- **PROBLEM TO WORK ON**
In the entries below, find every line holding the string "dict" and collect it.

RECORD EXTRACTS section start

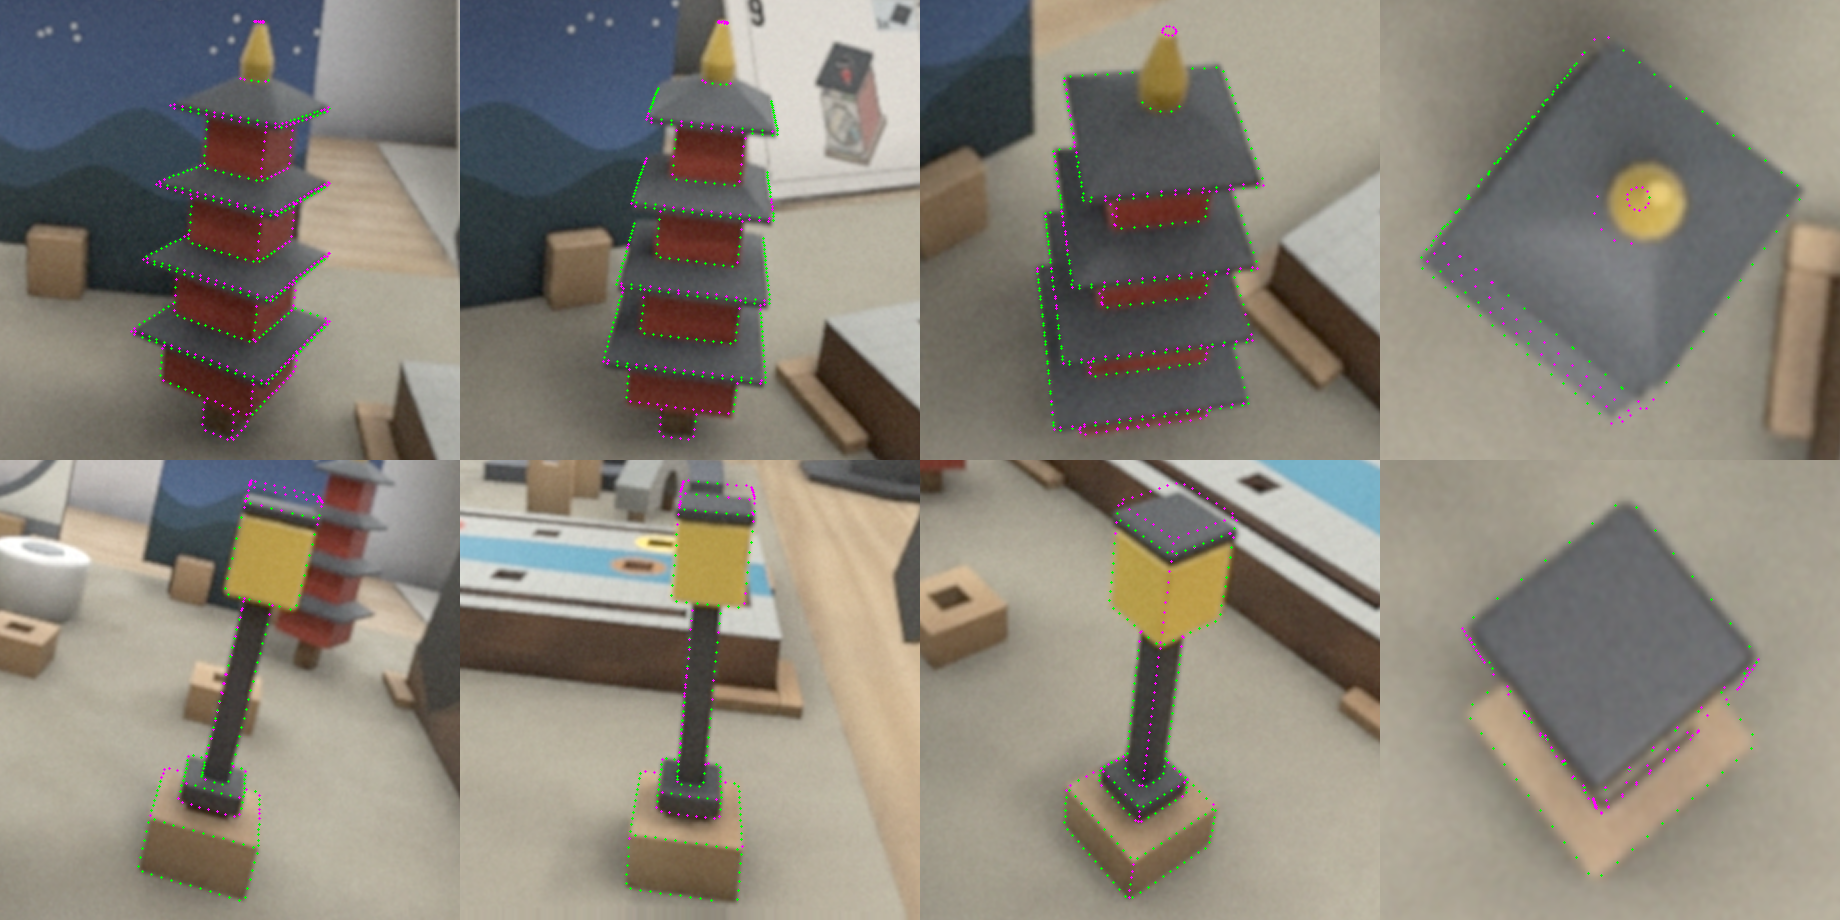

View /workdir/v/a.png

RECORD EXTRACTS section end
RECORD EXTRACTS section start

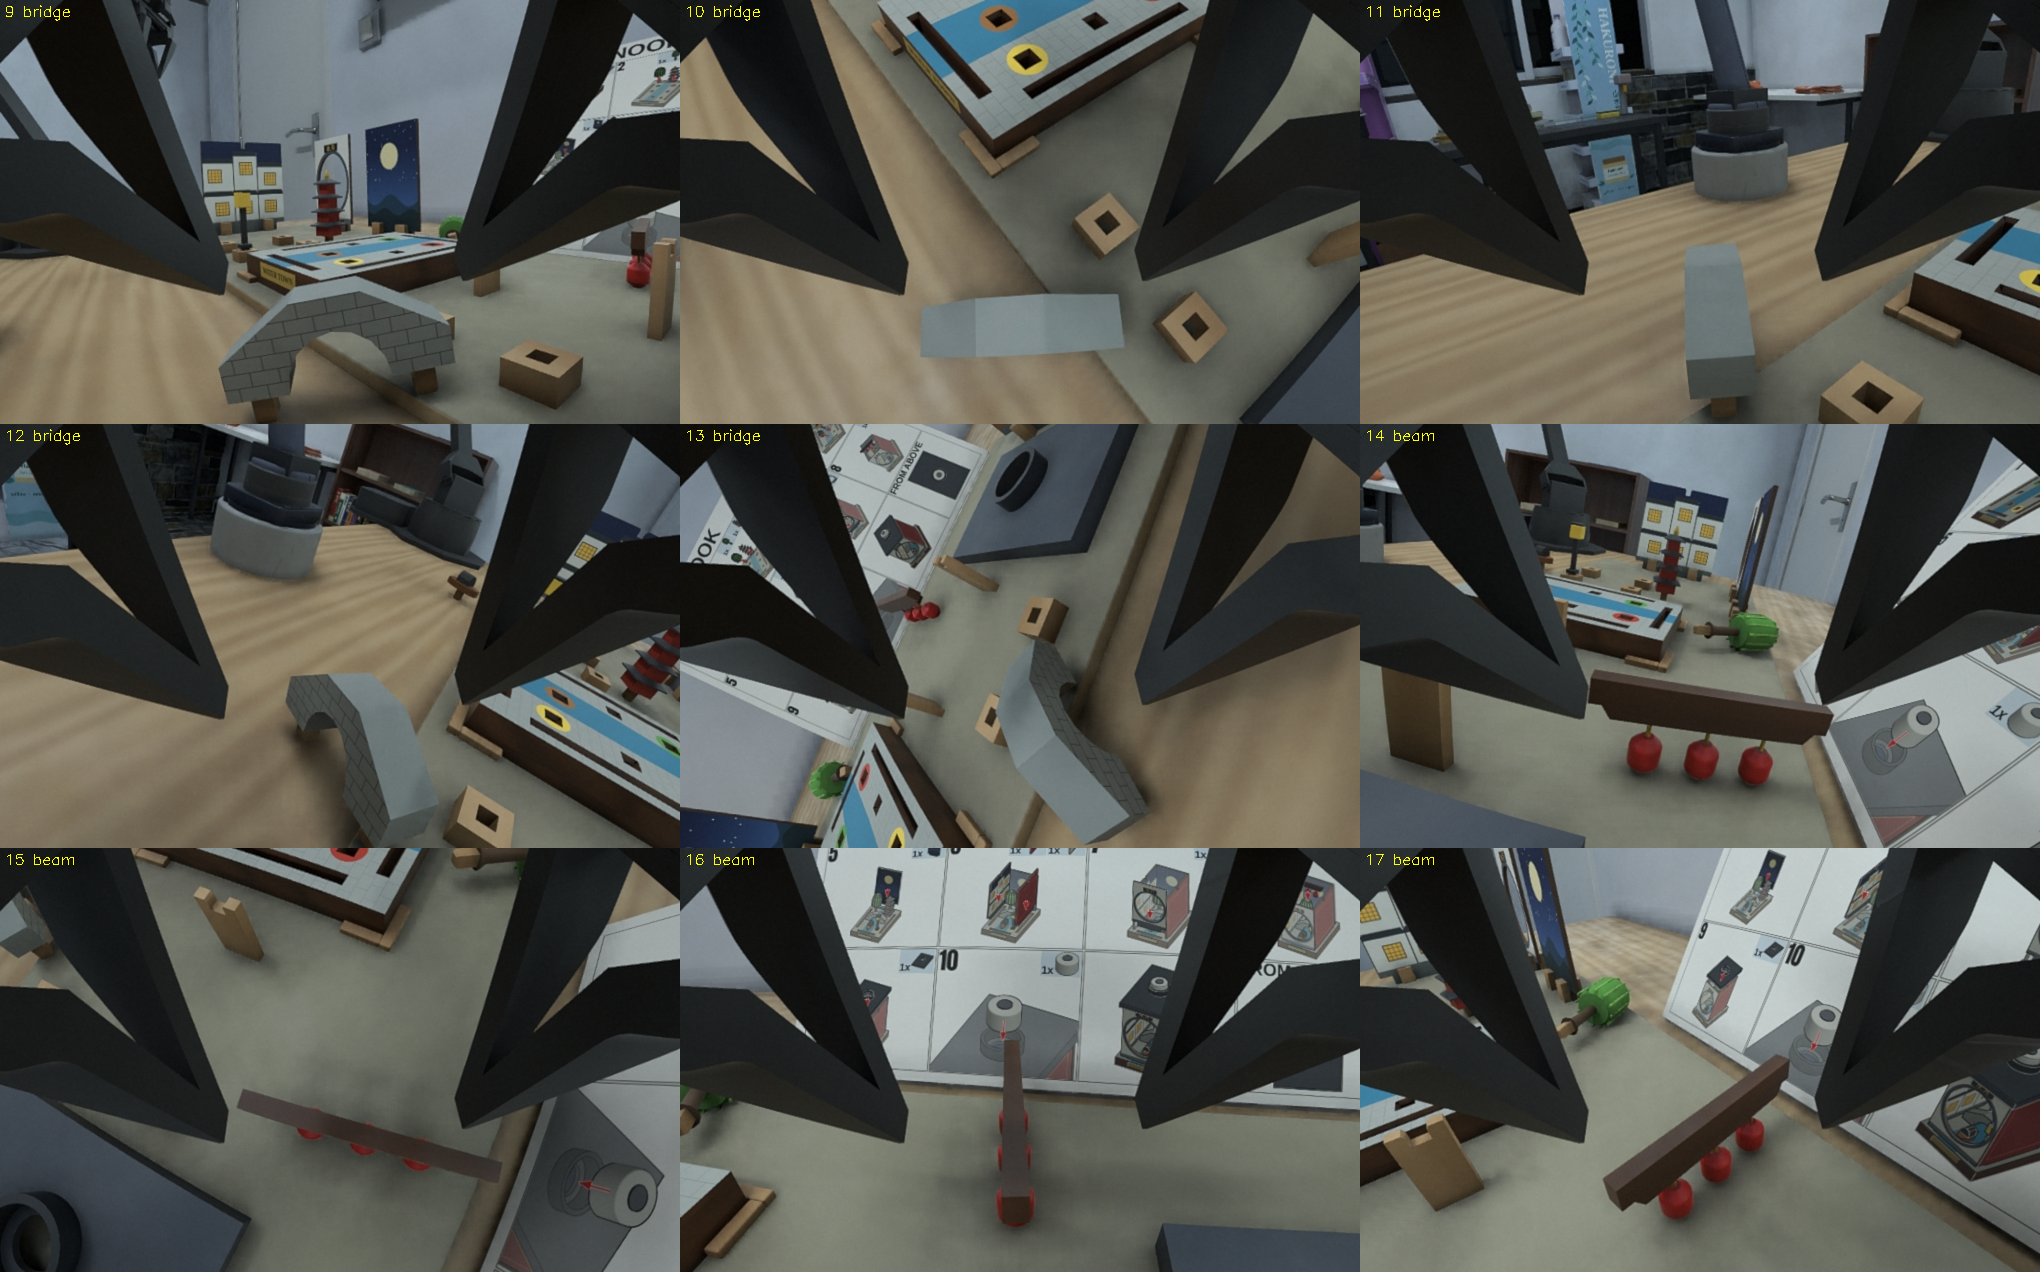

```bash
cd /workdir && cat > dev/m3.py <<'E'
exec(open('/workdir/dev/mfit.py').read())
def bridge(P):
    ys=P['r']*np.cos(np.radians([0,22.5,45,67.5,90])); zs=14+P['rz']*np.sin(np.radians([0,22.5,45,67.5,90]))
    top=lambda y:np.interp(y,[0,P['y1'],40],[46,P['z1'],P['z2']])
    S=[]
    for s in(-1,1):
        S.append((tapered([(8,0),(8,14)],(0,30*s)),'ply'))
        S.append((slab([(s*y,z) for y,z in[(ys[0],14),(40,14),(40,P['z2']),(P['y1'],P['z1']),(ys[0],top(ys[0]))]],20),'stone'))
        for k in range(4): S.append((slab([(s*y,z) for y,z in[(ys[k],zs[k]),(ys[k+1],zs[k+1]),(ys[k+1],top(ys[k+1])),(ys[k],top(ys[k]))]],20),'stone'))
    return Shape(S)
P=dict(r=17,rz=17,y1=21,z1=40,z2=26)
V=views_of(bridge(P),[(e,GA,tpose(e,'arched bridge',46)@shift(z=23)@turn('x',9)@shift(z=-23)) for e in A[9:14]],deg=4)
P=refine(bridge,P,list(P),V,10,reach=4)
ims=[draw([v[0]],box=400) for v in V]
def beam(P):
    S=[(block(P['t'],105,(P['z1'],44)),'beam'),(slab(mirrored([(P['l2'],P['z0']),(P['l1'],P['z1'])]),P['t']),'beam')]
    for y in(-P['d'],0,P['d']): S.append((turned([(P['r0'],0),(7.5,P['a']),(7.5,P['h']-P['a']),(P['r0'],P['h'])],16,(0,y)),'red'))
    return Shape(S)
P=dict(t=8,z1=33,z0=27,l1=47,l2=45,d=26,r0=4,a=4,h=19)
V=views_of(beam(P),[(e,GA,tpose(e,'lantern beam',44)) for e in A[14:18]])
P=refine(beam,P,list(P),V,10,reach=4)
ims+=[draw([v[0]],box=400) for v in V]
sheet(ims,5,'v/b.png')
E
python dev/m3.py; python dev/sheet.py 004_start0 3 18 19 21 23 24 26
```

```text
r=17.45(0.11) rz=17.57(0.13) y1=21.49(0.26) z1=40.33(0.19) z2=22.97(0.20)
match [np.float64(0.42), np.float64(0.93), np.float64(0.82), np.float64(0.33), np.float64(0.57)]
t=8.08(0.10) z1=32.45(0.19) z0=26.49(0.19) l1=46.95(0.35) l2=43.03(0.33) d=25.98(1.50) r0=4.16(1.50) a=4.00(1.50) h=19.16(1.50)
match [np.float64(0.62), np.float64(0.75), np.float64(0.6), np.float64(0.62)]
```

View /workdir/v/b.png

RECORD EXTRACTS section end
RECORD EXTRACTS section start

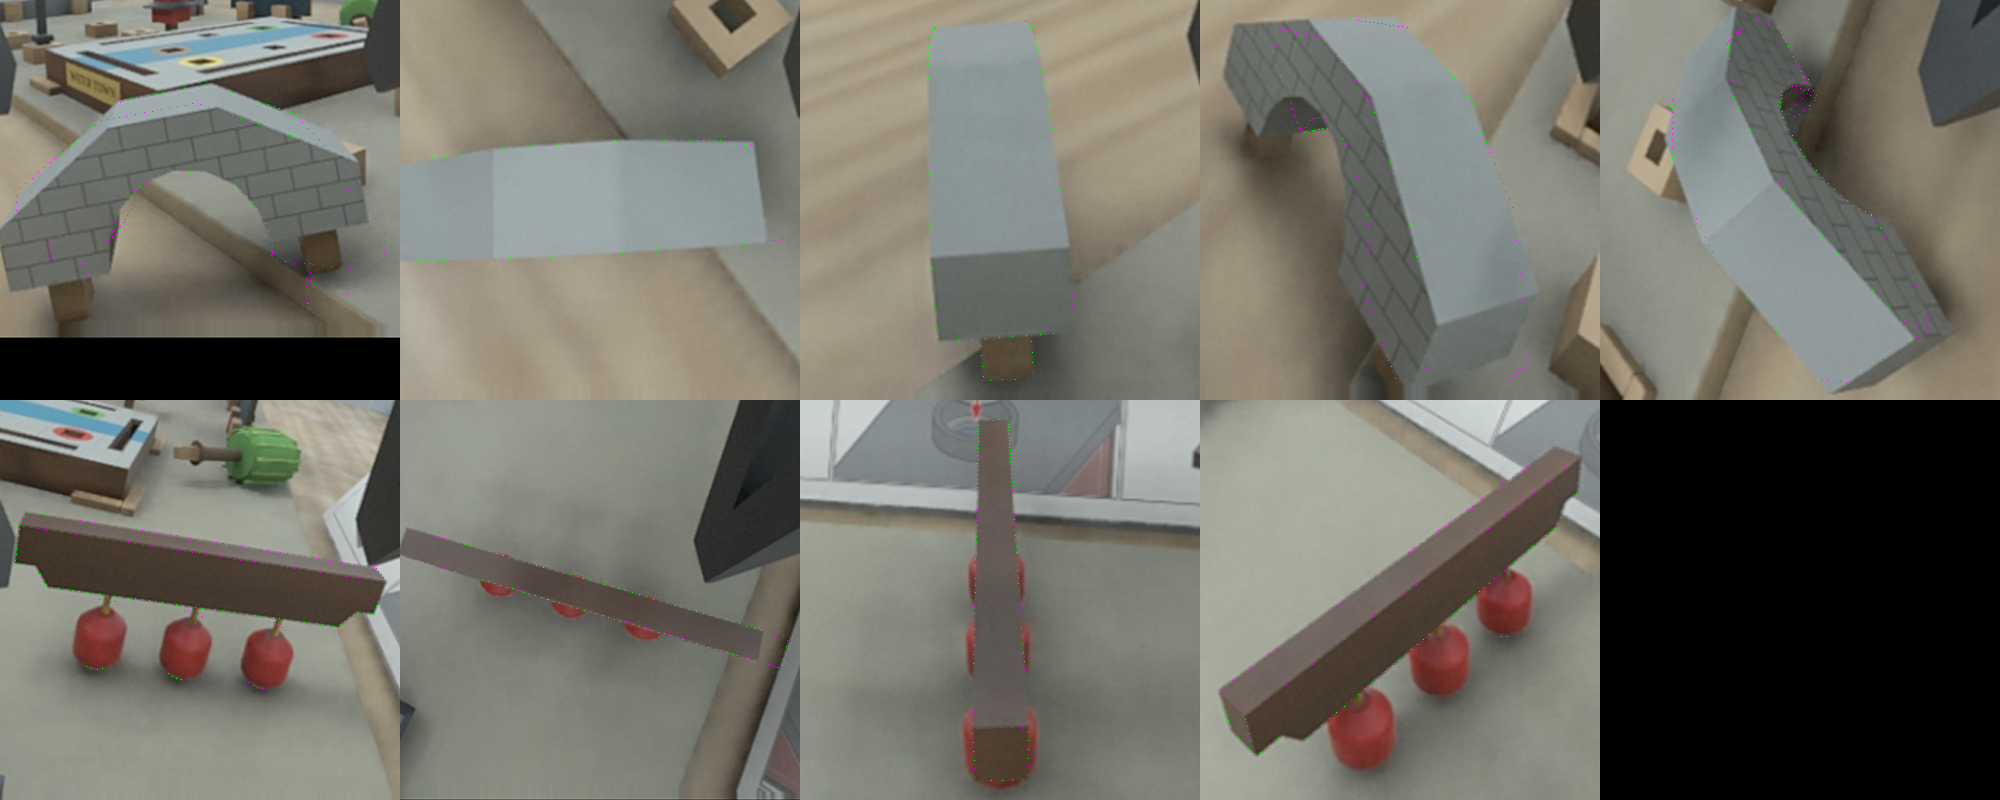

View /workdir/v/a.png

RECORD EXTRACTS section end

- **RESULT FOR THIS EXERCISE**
P=dict(r=17,rz=17,y1=21,z1=40,z2=26)
P=dict(t=8,z1=33,z0=27,l1=47,l2=45,d=26,r0=4,a=4,h=19)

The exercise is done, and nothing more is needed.